Par crainte du virus H5N1 de la grippe aviaire, les éleveurs gersois, comme Francis Villemur à Samatan, confinent leurs volailles. Une mesure sanitaire stricte qui bouleverse le quotidien des fermes Label rouge. Reportage.
Les frimas de l’hiver ne sont pas encore là, et pourtant, les élevages se replient déjà dans le Gers. Bottes aux pieds, Francis Villemur arpente les prés vides qui entourent l’immense bâtiment avicole qui abrite ses 4 400 poulets. “Je m’excuse, je ne peux pas vous faire entrer, nous avons des réglementations sanitaires à respecter”, lance-t-il timidement.

Ce n’est pas la peur du froid qui a poussé l’éleveur à claustrer ses volailles, mais bien la menace du variant H5N1 de la grippe aviaire qui plane sur le département gascon. Après avoir déjà laissé une plaie béante dans le Sud-Ouest il y a deux ans, l’influenza refait surface ailleurs en France. Plusieurs foyers ont été récemment détectés dans le nord du pays et dans le Lot-et-Garonne. Pour l’heure, aucun cas n’a été confirmé dans le Gers.

Mais le département étant placé en vigilance élevée, les mesures sanitaires s’appliquent strictement. Et Francis Villemur les suit à la lettre. Éleveur à Samatan, il produit des volailles fermières Label Rouge, bénéficiant d’un niveau de qualité supérieur. “La particularité du Label Rouge, c’est qu’à six semaines, les poulets doivent obligatoirement avoir accès à un parcours extérieur, enherbé et boisé”, explique-t-il.

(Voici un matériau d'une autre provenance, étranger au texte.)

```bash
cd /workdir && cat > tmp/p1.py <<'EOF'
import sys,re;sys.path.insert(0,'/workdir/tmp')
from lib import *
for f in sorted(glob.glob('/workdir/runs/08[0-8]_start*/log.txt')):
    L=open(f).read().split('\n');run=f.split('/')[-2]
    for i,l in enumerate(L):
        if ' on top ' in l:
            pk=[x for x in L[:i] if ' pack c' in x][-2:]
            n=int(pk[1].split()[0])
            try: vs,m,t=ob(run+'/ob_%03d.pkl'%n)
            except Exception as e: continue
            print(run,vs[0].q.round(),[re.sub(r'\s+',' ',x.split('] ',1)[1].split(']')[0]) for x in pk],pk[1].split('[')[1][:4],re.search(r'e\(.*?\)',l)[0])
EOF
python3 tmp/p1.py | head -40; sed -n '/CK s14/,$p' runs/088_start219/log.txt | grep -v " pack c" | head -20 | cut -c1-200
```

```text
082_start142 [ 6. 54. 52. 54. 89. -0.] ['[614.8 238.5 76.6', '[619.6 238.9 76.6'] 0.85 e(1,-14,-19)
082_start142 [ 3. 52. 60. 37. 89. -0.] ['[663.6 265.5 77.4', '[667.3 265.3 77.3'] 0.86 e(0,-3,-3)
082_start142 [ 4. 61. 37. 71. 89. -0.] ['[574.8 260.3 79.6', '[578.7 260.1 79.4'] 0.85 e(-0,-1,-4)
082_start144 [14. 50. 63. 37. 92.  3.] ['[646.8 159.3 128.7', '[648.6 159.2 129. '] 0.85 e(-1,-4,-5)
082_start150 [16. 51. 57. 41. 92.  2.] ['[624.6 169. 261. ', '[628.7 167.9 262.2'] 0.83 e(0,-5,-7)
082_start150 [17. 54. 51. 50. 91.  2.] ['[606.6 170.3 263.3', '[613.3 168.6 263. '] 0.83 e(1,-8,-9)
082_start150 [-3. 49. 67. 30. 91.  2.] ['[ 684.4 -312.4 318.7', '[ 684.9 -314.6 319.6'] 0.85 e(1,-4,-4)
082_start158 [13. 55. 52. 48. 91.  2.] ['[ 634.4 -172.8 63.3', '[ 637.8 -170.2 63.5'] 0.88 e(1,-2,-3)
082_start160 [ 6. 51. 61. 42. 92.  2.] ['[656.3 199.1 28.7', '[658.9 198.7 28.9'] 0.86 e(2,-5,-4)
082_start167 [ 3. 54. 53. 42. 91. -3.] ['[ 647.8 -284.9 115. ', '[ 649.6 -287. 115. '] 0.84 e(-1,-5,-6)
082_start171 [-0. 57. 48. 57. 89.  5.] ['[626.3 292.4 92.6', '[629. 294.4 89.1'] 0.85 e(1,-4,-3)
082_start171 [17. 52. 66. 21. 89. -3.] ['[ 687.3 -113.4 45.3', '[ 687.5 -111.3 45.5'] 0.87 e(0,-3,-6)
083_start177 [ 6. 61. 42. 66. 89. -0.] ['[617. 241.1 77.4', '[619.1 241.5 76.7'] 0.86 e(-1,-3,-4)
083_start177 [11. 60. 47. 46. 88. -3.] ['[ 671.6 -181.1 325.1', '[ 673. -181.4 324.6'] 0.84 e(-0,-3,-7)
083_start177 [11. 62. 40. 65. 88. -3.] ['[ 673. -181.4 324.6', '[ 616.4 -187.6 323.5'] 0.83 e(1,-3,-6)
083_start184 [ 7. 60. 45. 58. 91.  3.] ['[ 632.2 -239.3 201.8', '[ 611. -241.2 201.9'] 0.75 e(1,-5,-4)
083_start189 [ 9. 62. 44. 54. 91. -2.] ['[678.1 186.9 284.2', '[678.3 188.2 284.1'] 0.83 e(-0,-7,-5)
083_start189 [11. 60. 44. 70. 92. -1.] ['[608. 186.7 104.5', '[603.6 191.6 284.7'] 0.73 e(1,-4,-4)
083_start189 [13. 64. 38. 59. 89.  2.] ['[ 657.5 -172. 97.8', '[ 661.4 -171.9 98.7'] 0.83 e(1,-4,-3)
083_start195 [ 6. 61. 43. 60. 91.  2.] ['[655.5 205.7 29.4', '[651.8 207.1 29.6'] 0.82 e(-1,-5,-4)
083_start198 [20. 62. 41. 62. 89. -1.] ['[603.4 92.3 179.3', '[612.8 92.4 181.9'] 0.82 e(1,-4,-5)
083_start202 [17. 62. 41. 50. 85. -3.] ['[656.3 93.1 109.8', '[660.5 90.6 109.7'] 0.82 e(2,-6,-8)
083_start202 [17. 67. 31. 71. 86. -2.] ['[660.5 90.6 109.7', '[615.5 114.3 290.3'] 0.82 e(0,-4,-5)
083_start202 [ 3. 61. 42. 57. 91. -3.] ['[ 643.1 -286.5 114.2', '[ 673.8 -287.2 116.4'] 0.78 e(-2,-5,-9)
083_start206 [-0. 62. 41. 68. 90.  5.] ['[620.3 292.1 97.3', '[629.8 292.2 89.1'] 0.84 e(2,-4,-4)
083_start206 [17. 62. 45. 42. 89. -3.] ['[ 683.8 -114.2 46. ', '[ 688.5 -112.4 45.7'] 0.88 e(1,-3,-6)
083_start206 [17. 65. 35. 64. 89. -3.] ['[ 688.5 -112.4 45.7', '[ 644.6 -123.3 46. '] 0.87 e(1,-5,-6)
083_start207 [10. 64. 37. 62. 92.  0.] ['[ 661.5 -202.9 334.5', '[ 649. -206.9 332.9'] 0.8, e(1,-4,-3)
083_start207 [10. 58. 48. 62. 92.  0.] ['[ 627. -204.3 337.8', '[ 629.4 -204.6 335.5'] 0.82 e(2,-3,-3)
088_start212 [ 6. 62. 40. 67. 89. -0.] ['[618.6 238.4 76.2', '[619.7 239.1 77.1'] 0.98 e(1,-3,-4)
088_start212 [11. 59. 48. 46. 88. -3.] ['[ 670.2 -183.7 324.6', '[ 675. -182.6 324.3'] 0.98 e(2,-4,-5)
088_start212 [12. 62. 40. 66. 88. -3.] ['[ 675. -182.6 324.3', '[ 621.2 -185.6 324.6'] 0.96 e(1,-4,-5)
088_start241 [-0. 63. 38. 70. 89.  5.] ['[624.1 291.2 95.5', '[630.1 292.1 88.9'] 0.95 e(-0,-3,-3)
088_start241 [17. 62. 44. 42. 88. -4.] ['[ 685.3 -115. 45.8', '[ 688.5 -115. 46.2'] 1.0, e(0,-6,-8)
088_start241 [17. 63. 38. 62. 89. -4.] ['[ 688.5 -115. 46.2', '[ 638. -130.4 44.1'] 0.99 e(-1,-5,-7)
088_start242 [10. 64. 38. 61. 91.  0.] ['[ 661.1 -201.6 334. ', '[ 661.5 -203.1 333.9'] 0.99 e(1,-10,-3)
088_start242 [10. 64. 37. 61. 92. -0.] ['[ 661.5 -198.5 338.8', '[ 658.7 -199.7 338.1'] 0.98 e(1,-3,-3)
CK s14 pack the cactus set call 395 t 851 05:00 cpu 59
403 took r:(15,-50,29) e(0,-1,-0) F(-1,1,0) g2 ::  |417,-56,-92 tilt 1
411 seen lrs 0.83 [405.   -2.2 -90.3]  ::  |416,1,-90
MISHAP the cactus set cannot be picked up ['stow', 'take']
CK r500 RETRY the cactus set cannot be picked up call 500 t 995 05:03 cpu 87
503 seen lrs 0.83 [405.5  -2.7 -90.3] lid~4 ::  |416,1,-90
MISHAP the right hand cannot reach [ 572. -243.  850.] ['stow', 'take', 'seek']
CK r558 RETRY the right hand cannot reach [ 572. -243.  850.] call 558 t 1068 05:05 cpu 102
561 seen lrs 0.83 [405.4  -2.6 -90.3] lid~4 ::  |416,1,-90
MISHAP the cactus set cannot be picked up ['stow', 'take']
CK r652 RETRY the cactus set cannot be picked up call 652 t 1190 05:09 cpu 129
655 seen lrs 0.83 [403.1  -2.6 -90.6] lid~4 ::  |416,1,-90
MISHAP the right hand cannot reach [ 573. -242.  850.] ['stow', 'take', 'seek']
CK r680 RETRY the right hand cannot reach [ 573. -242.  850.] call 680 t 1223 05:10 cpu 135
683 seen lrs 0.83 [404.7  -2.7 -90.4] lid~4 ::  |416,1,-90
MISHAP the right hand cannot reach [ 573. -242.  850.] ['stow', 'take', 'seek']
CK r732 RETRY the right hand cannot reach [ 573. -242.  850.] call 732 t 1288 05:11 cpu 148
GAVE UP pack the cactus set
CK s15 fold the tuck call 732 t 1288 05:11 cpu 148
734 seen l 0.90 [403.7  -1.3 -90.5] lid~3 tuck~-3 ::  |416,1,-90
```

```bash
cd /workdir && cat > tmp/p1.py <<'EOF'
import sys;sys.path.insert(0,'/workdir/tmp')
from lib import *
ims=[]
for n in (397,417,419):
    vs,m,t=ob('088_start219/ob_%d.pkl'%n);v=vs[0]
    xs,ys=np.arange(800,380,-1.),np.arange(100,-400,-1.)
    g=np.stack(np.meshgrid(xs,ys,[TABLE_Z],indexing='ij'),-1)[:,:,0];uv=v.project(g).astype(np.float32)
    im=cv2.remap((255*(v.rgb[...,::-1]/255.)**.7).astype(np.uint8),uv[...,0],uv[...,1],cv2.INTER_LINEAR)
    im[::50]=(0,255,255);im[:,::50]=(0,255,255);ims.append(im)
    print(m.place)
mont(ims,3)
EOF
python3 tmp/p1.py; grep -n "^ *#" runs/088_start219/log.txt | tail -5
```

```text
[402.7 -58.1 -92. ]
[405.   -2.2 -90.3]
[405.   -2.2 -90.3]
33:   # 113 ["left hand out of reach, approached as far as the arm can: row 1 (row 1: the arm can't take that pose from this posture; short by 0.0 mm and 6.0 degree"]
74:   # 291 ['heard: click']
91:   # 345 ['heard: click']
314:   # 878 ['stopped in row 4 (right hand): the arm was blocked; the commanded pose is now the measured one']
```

Une claustration contrainte
En raison de la grippe aviaire, les poussins récemment nés, encore enfermés, ne verront sans doute jamais le jour. “Ils seront abattus dans 20 jours. Ils ne connaîtront pas le plaisir de sortir, mais on n’a pas le choix”, confie l’éleveur en contemplant ses prés vides. Pour lui, c’est un petit pincement au cœur, même si le travail s’en trouve allégé : il ne verra pas ses volailles gambader.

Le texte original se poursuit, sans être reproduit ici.